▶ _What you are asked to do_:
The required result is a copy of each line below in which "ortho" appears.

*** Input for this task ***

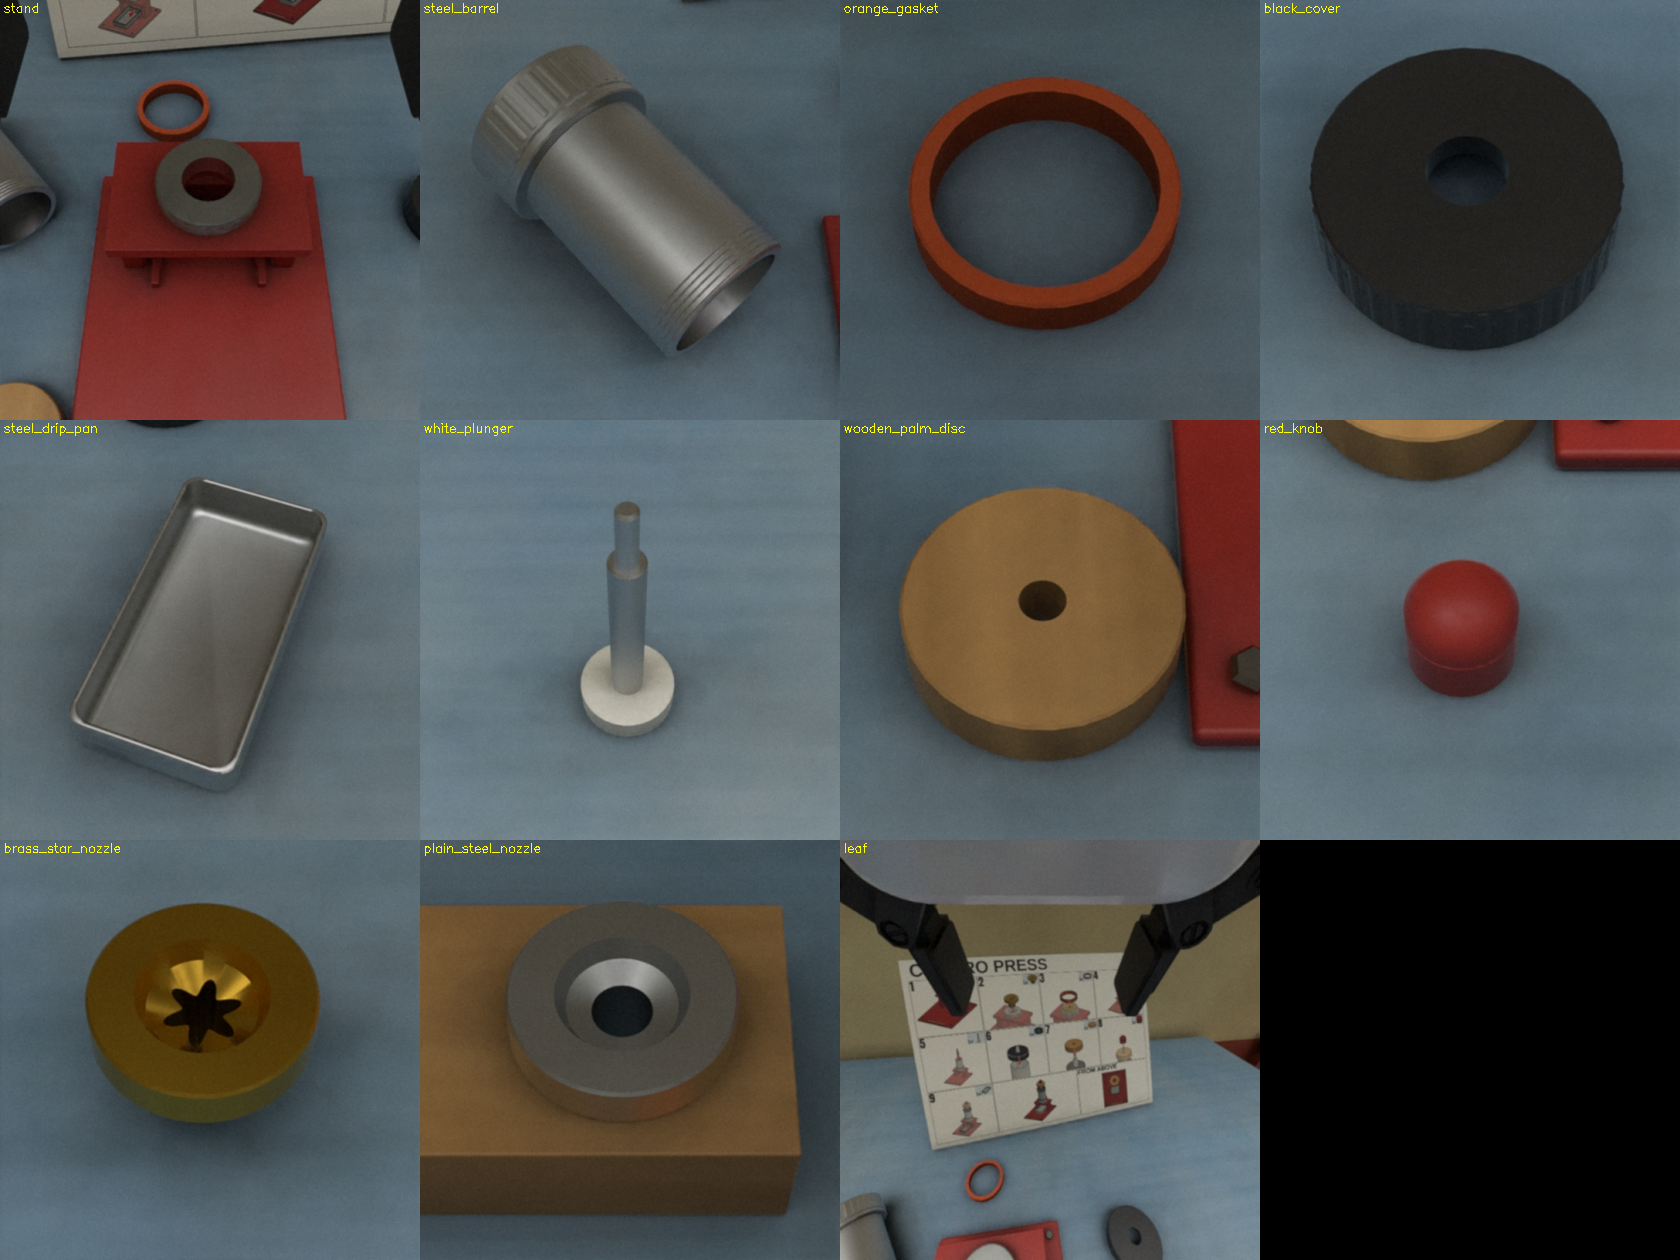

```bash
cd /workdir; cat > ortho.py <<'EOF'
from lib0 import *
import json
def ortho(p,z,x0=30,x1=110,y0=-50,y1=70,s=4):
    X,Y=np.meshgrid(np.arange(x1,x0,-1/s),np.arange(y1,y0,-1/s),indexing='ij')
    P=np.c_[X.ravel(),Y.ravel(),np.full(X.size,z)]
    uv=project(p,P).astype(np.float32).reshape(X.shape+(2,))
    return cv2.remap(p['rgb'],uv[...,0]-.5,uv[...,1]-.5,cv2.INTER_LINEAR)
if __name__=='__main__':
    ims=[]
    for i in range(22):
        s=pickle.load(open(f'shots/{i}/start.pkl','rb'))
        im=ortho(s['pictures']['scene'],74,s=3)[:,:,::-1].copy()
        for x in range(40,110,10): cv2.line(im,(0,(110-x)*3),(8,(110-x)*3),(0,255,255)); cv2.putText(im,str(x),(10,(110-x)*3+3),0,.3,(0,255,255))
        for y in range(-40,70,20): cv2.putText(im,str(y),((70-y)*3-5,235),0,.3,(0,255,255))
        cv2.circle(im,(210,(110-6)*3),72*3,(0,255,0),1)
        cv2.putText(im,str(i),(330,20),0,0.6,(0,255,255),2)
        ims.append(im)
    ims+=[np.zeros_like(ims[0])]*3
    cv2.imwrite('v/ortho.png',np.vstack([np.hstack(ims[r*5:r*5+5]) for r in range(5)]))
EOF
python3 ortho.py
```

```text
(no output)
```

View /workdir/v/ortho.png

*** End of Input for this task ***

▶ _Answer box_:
cd /workdir; cat > ortho.py <<'EOF'
def ortho(p,z,x0=30,x1=110,y0=-50,y1=70,s=4):
        im=ortho(s['pictures']['scene'],74,s=3)[:,:,::-1].copy()
    cv2.imwrite('v/ortho.png',np.vstack([np.hstack(ims[r*5:r*5+5]) for r in range(5)]))
python3 ortho.py
View /workdir/v/ortho.png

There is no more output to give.